Position size: our paper account is putting about $3,902 (306 shares) into this trade, sized to risk roughly $994 if our stop is hit. This is what the system committed in its paper account — not a suggestion of how much you should put into any trade.
What could go wrong
A 61.4 conviction score means we're reasonably interested, not locked in. Two things could work against this: the broader market stays soft — SPY's been flat, and that environment doesn't exactly help speculative names catch a bid — or PIII re-tests the 20dma and fails. The stop handles the second scenario, but it's worth acknowledging the setup hasn't fully confirmed yet. The zero score on 'held support' in the engine breakdown is a flag, not a dealbreaker, but a flag. We also have three other open positions right now. MRK is sitting at -2.4% on day 9, a reminder that not every setup moves cleanly from the start.

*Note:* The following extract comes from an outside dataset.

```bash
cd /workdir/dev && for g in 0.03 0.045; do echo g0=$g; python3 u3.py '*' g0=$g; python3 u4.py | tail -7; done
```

One more thought before we go
Eleven days into this, the system is down 0.7% while SPY has dropped 1.9% over the same window. GEO and EVC are both carrying gains. MRK is the position we're watching most closely. PIII is the newest name in the mix — a quieter setup than a breakout, but those sometimes end up being the ones that move cleanest. The next thing to watch is simple: does the 20dma hold, or doesn't it.